The killer app with the SP3 is OneNote.
 
They should market it for what it is: a new category of device. Why call it a MacBook killer? You automatically make people compare it to a MacBook, and it's not a MacBook. It was difficult not to cringe at the SP3 reveal when they started making those comparisons.

(autocorrect automatically capitalized MacBook on my W8 machine, heh)
 
Regarding google calendar.
Why doesn't it work? I understand Google removed support for Active Exchange Sync, for competitive reasons or whatever, but why is that only a problem for windows 8 and not for iOS users? I got a windows phone right after windows phone 8 was released, and immediately synced my google calendar, and it has been seamlessly linked since. Why didn't my calendar stop syncing when Google dropped support for Active Exchange Sync? And finally, why can't Microsoft design a work-around compatible with google calendar? Unless everything is under patented lock and key (which would ruin it for apple too, right?), I can see no reason for Microsoft to refuse to offer a google calendar compatible service.
I just don't understand.
 
That's fantastic. I guess Google doesn't see OSX as a big enough threat that they have to sabotage it. But what happens when they do decide it is a threat? Will Google "break" the OSX apps like they did the Windows Calendar app?

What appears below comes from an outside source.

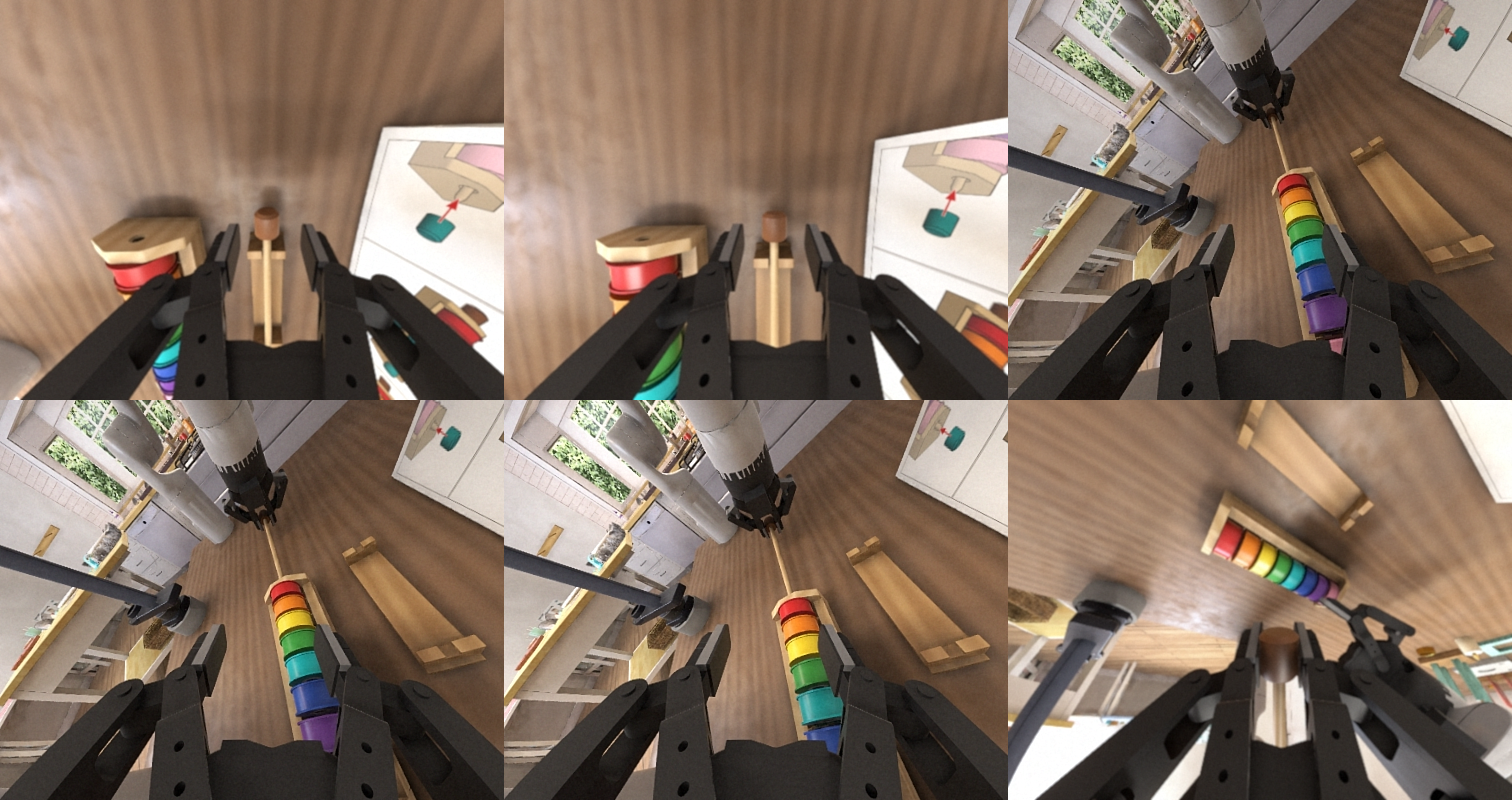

Google sees Microsoft as a bigger threat because MS offers services (Office, Outlook, Bing, etc.) that are their direct competitors. That is probably why Windows 8 doesn't have proper apps for Google services like Gmail and YouTube. It is Google's anti-competitive behavior to blame for this, not a lack of willingness to support Google services on Microsoft's end.

You'd think Google would see Apple as a threat to Android tablet sales, but it is the services that those tablets connect to that Google wants to protect and Apple doesn't really compete in the search, advertising, online video, or email arenas.

as far as if/when/maybe, I just don't know or worry about it.